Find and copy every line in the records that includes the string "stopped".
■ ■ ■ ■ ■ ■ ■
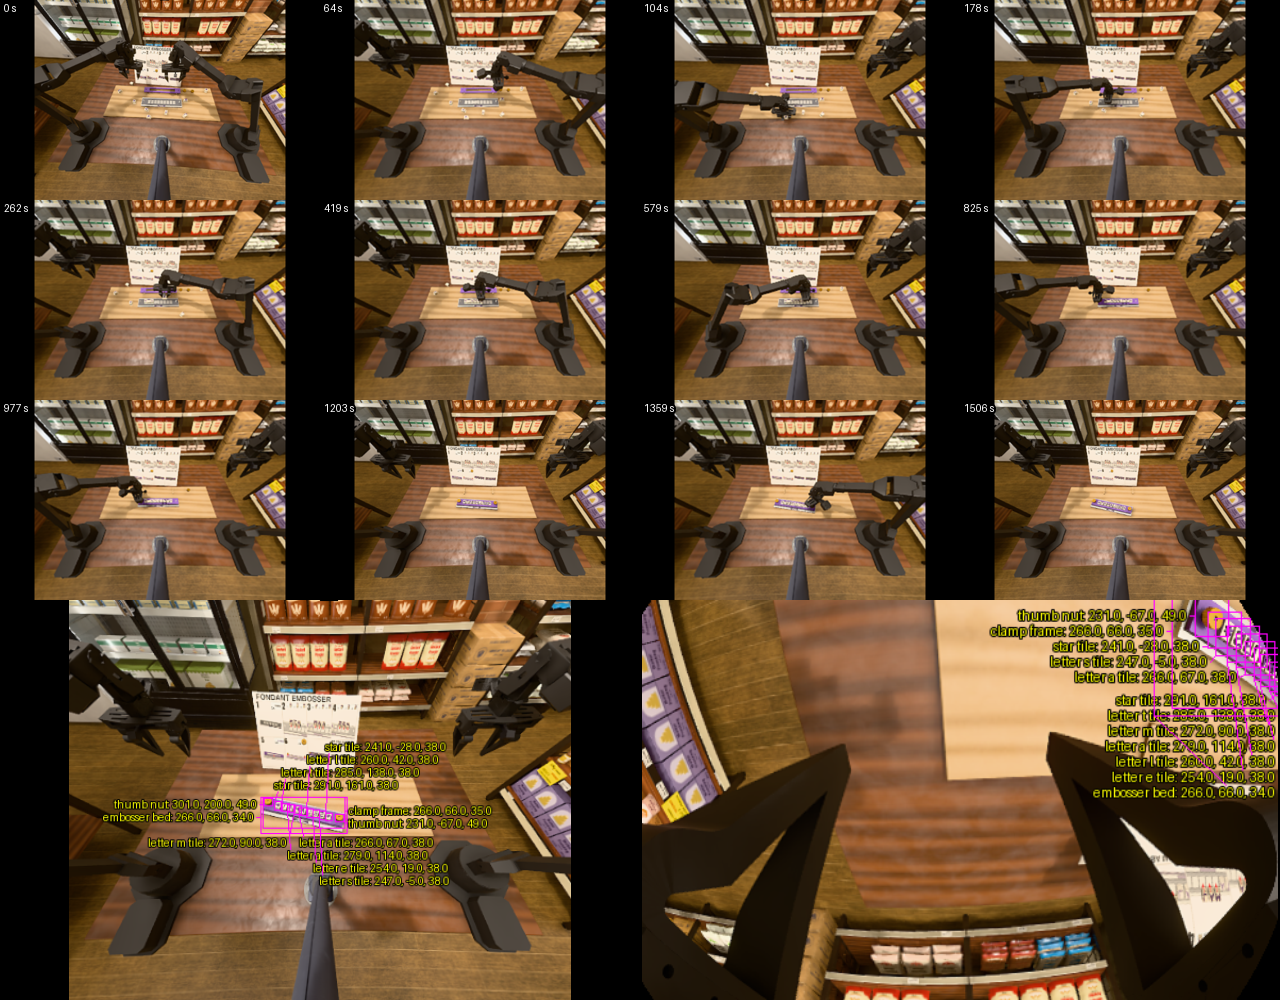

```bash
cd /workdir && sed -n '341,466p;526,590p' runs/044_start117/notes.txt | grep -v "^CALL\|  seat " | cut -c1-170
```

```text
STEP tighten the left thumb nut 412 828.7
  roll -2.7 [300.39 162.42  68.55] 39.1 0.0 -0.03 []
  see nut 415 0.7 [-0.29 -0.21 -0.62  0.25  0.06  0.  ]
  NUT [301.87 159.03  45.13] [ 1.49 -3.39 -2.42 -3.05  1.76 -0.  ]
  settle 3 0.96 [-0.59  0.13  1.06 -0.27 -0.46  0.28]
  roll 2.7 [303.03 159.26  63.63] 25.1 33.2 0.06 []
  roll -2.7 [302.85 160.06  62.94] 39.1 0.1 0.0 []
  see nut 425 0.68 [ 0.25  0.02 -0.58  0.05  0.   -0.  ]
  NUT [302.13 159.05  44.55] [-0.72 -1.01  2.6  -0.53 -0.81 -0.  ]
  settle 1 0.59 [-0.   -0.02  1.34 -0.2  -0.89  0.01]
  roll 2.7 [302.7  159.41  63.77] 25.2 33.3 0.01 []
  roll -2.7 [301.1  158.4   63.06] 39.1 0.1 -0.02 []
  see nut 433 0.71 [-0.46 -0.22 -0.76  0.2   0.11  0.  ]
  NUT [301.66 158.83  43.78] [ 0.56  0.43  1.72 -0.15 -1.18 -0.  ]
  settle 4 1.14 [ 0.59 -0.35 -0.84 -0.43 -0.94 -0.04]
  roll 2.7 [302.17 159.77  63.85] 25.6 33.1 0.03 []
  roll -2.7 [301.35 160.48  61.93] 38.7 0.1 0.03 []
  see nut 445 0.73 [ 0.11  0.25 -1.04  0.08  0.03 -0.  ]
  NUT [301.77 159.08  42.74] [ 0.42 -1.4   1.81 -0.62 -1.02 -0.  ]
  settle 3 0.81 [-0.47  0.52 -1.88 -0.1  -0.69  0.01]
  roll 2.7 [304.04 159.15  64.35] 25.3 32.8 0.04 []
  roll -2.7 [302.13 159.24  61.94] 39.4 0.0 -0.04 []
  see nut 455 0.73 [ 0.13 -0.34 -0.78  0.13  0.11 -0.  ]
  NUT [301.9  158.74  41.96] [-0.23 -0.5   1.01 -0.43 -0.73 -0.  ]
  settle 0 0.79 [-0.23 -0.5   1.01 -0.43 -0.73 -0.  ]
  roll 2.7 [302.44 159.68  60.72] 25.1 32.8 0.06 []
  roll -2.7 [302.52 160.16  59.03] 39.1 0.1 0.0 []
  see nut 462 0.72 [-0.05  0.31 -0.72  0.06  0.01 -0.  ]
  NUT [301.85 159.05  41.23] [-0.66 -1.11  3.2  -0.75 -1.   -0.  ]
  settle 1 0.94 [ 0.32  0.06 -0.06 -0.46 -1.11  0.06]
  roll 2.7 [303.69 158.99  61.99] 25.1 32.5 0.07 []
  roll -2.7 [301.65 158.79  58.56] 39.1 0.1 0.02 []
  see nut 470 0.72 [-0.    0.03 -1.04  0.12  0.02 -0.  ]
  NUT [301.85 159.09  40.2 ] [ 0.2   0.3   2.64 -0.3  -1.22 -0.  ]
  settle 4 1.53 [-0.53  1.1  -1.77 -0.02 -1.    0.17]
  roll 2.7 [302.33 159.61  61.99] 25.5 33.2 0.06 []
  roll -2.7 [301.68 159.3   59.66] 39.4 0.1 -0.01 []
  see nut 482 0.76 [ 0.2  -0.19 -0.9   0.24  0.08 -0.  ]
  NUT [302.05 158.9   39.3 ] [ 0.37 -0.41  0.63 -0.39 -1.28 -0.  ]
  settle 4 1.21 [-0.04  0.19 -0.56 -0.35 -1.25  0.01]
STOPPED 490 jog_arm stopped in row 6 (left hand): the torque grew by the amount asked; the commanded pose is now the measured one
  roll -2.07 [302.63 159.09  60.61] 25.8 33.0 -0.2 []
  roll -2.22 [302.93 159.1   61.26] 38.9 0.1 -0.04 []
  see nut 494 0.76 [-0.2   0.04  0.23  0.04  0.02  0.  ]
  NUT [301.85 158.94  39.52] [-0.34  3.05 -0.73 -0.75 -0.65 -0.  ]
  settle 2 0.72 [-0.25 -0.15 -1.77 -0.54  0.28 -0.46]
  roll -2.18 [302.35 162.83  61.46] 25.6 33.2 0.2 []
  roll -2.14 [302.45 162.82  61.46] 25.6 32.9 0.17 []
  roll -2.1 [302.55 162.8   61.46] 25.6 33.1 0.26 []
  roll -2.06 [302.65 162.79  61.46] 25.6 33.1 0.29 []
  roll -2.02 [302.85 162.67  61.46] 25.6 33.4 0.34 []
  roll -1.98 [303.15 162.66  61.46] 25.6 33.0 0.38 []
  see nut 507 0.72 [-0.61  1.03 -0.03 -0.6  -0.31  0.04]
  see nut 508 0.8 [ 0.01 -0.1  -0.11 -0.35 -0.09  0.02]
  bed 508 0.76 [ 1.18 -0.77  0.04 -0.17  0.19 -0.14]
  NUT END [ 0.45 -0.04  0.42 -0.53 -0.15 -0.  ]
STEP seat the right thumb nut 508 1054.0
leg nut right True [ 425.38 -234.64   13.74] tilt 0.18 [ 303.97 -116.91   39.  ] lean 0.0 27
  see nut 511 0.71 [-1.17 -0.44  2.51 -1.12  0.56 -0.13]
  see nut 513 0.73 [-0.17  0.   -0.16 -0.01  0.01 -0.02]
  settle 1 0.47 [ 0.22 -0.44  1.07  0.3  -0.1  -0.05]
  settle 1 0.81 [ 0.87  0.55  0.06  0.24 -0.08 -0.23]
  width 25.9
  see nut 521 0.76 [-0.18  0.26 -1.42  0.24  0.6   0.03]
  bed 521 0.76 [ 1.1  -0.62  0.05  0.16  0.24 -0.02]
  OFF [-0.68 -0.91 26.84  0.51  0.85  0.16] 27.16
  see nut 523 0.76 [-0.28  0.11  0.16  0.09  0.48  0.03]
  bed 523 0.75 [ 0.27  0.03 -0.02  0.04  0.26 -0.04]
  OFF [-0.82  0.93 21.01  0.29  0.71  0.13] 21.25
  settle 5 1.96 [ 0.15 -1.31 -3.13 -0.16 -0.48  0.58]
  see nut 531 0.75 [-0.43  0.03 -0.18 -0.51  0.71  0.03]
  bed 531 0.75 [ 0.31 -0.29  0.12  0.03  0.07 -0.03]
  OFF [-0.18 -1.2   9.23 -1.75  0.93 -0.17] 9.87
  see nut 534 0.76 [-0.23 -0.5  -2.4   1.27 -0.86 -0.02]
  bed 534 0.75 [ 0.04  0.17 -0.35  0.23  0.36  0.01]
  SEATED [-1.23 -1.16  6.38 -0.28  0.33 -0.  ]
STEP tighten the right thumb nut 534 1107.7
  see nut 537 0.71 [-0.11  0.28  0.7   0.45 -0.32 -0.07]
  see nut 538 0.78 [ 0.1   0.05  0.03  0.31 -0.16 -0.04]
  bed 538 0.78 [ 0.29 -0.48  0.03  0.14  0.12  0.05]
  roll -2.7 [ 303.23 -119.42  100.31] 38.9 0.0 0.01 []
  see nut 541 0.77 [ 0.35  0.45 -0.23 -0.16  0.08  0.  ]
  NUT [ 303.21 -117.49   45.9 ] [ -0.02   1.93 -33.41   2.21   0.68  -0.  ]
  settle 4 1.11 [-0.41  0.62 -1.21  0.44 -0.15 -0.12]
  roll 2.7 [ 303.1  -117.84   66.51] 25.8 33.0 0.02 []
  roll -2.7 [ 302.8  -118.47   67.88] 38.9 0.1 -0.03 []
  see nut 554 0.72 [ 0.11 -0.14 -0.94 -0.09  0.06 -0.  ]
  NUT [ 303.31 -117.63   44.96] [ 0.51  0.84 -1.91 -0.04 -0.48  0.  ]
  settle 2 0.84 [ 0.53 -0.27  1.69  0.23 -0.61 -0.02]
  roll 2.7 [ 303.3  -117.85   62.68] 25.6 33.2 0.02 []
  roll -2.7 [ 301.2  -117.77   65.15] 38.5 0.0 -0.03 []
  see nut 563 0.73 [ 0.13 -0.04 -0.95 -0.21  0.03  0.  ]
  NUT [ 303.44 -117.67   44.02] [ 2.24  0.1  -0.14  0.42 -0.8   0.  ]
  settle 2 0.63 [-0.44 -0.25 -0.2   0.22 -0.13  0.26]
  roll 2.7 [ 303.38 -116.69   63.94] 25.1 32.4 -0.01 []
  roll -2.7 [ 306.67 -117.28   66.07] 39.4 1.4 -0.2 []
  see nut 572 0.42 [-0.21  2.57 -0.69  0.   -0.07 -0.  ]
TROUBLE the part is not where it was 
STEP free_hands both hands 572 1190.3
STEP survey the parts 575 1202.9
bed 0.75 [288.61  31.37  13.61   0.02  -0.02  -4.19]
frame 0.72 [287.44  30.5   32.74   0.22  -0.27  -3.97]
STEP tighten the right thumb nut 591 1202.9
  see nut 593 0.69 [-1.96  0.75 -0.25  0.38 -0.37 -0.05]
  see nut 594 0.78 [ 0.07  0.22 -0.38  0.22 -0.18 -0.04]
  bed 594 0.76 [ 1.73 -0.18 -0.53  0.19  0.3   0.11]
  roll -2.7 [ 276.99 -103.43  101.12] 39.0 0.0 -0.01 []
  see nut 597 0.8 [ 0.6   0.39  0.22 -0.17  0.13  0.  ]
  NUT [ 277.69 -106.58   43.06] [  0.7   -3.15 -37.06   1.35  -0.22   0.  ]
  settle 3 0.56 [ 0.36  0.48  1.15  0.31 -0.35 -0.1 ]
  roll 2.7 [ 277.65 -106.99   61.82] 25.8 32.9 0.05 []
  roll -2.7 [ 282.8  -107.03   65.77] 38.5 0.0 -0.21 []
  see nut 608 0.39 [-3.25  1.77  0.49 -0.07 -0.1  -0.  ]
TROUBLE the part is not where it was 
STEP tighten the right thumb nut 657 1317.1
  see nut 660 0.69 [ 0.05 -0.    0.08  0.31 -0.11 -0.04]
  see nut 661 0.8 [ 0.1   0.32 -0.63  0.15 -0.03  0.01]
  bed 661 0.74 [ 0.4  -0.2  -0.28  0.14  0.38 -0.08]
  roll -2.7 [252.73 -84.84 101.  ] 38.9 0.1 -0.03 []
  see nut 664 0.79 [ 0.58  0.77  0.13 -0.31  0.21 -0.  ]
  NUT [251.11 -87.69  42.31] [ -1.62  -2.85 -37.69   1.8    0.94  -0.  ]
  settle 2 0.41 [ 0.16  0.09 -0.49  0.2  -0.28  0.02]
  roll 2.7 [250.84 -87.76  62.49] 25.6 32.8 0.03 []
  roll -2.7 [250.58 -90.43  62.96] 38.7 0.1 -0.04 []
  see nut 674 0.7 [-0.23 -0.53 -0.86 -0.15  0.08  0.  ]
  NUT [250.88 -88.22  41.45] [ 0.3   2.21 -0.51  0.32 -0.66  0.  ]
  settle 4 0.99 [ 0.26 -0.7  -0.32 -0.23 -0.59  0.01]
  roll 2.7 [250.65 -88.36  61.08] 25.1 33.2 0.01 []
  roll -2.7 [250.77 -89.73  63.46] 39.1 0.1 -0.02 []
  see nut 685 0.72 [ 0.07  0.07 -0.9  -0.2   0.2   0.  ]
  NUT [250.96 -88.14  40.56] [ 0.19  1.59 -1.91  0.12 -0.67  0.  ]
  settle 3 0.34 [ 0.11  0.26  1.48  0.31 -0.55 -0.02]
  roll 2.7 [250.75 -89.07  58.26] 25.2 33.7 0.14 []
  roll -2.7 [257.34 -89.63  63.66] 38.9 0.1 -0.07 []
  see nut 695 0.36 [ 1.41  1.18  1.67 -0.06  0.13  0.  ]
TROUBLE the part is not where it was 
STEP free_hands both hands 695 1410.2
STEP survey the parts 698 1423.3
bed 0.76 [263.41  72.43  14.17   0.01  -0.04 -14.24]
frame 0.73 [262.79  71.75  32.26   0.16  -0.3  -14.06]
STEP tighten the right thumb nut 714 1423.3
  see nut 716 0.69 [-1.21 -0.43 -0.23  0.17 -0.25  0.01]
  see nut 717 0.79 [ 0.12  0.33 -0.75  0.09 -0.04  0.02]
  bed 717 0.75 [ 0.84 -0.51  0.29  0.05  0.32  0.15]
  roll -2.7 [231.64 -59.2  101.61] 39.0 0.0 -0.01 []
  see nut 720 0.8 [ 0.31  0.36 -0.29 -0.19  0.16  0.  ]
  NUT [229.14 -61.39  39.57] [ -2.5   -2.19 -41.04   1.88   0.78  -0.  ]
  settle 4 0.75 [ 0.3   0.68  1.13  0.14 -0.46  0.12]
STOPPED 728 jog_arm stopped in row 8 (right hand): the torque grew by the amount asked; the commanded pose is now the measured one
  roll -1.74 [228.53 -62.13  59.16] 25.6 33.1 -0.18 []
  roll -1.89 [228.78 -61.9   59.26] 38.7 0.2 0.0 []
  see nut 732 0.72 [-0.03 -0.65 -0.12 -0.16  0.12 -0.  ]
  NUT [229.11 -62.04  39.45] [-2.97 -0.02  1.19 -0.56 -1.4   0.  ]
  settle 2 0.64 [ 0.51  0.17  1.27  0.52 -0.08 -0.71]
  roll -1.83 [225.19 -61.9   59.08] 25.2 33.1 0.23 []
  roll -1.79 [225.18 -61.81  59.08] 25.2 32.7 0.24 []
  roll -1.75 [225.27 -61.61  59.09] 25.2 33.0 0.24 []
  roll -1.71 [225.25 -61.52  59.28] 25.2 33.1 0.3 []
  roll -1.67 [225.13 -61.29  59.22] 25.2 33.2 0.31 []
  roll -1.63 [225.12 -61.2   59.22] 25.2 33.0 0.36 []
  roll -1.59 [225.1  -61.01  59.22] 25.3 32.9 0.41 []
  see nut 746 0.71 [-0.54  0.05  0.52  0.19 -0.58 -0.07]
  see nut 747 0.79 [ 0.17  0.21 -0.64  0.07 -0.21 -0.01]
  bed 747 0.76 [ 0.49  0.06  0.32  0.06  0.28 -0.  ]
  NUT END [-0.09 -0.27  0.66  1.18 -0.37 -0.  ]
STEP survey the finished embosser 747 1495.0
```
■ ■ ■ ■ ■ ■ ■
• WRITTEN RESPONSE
STOPPED 490 jog_arm stopped in row 6 (left hand): the torque grew by the amount asked; the commanded pose is now the measured one
STOPPED 728 jog_arm stopped in row 8 (right hand): the torque grew by the amount asked; the commanded pose is now the measured one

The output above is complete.